Shastakovich was the big surprise today.




I heard of Shastakovich previously but only in passing and I had thought he was a composer of classical music because my ol' Dad favored him.


That brings an immediate feeling of regret since we could have had a marvelous time exploring his knowledge but I was too block-headed and combative to do it.  I really don't know why and I don't like the introspection so I'm sure it just completely makes your skin crawl.


Just as with riding Harleys, the tragedy is if you get to this age and never find that joy at all.  It's bittersweet in hearing the music now but it's all toward knowing there could have been some good talk with the old guy.  I know I might have learned something and maybe he would as well.

Ed:  you think you're the only one with that regret?

Nooooo.  That's likely the most common of all, you think?  File that under Things I Wish I Had Said.


I don't regret the Harley, tho, even though that crash really did cost me everything.  It was when my shoulder finally disintegrated that the medical insurance company canceled me and, poof, everything went after that.

That's not the intro to a lament since there's been considerable enlightenment in poverty and hopefully you have seen a positive evolution in it although it doesn't make a whole hell of a lot of difference if you live in luxury or squalor when you're sick as a rat.

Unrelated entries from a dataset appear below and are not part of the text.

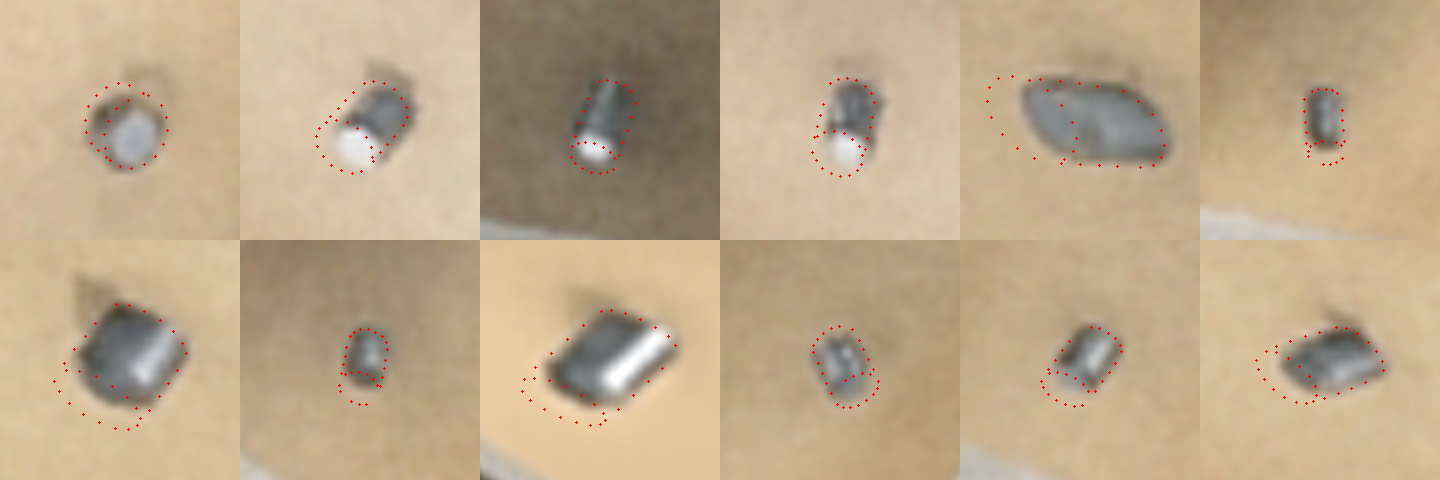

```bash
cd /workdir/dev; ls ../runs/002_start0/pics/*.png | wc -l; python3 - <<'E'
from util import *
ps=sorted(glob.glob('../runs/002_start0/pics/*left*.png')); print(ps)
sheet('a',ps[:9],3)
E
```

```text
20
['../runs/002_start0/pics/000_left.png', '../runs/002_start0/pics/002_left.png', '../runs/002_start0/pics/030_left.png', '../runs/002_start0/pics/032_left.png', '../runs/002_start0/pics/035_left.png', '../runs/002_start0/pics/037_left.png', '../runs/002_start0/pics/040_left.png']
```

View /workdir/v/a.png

The current is playing out as the Six-Day Monster (max Seven) and I'm on Day Five.  The glorious Bath of Immaculation comes soon and then I can again greet the world and feel no more wretched than normal.  When I arrive at the clinic, they will ask me if I'm ready for my colonoscopy and am I feeling well.  I will be able to cheerfully affirm I am and then they will ram a cold metal thing into my backside.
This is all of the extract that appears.